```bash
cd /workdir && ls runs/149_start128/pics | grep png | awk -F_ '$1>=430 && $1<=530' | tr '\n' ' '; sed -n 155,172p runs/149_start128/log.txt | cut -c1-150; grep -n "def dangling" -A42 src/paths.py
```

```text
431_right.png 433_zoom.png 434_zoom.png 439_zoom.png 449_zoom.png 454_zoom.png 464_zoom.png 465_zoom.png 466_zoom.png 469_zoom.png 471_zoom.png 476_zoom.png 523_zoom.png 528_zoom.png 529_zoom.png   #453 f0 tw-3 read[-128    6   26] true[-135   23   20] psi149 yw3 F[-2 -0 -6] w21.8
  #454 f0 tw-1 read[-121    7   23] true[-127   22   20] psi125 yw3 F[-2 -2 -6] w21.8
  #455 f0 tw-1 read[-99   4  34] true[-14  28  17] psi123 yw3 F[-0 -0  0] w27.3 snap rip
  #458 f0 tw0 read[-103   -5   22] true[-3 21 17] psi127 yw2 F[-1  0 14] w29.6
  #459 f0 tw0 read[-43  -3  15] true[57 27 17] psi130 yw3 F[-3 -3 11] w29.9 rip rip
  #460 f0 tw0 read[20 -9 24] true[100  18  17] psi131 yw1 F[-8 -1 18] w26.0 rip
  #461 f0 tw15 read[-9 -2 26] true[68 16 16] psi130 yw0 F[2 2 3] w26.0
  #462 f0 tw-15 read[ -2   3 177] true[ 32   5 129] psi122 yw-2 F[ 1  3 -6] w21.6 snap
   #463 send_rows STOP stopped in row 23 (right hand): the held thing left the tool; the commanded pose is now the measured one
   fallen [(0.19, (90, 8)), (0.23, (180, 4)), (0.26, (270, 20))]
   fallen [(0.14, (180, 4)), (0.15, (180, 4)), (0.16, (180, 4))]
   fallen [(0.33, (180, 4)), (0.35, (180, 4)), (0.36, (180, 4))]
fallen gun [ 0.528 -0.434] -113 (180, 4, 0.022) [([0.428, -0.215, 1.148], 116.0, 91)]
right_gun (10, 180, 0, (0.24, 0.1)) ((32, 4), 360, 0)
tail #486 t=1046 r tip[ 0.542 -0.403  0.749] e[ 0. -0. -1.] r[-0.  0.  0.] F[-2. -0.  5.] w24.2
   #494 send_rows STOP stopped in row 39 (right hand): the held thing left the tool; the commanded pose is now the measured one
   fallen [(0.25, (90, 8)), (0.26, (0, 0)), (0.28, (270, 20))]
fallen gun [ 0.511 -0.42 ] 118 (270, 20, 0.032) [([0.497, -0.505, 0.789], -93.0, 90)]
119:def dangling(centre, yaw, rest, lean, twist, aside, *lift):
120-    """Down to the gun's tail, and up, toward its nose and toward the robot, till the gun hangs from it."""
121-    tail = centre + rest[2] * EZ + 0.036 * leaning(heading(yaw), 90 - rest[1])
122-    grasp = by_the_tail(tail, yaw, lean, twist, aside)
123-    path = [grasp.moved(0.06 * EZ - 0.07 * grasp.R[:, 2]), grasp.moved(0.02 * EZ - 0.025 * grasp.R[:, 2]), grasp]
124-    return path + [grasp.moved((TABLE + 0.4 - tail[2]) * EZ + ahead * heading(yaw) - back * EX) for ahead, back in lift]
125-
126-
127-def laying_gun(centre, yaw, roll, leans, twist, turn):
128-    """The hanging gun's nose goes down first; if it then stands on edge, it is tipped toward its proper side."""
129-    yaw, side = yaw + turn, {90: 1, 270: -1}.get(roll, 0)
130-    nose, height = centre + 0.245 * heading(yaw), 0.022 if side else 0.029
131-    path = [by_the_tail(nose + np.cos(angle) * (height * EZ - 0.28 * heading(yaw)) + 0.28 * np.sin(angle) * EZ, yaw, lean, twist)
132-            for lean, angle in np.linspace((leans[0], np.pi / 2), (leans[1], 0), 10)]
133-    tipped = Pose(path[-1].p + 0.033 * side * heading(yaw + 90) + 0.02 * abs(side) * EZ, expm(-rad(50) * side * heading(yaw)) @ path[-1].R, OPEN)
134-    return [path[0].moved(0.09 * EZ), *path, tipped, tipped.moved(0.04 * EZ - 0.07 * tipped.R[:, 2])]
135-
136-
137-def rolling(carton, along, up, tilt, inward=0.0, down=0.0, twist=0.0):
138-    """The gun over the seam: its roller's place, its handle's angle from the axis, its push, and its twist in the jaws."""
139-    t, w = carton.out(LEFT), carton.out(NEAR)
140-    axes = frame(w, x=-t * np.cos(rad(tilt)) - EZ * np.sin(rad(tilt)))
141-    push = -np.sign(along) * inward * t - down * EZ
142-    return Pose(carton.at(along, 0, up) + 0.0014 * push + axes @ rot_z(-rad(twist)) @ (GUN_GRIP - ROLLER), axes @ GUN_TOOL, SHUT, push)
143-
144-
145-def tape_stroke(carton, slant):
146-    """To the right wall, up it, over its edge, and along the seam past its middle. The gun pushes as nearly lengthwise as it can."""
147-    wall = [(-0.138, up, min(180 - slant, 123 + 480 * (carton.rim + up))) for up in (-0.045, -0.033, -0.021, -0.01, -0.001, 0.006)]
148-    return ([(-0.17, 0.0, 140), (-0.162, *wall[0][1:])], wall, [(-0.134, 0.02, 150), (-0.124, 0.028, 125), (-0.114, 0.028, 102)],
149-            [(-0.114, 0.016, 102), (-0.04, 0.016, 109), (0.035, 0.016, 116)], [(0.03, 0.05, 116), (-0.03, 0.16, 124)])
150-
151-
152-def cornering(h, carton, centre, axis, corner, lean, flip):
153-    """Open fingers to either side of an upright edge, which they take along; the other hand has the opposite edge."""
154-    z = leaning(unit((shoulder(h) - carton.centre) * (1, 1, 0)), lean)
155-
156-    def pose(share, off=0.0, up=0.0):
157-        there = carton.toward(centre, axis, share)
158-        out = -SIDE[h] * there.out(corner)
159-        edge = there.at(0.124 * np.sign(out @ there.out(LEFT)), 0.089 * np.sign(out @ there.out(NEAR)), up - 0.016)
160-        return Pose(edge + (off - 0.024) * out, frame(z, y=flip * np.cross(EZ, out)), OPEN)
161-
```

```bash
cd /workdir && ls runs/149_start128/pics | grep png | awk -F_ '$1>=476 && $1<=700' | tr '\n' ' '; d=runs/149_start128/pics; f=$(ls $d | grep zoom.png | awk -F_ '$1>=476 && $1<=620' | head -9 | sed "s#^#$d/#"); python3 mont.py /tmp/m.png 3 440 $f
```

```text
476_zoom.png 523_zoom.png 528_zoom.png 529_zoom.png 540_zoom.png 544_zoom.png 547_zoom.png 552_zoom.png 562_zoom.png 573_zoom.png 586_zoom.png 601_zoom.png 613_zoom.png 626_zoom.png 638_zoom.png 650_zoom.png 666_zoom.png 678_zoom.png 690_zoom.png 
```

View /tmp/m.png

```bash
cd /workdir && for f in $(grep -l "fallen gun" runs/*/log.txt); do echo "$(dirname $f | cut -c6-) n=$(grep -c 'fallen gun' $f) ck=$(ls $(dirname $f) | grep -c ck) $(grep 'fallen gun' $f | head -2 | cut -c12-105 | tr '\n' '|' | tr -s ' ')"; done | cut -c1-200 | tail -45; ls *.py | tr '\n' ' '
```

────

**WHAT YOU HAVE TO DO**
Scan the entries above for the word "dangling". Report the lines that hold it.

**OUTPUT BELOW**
cd /workdir && ls runs/149_start128/pics | grep png | awk -F_ '$1>=430 && $1<=530' | tr '\n' ' '; sed -n 155,172p runs/149_start128/log.txt | cut -c1-150; grep -n "def dangling" -A42 src/paths.py
119:def dangling(centre, yaw, rest, lean, twist, aside, *lift):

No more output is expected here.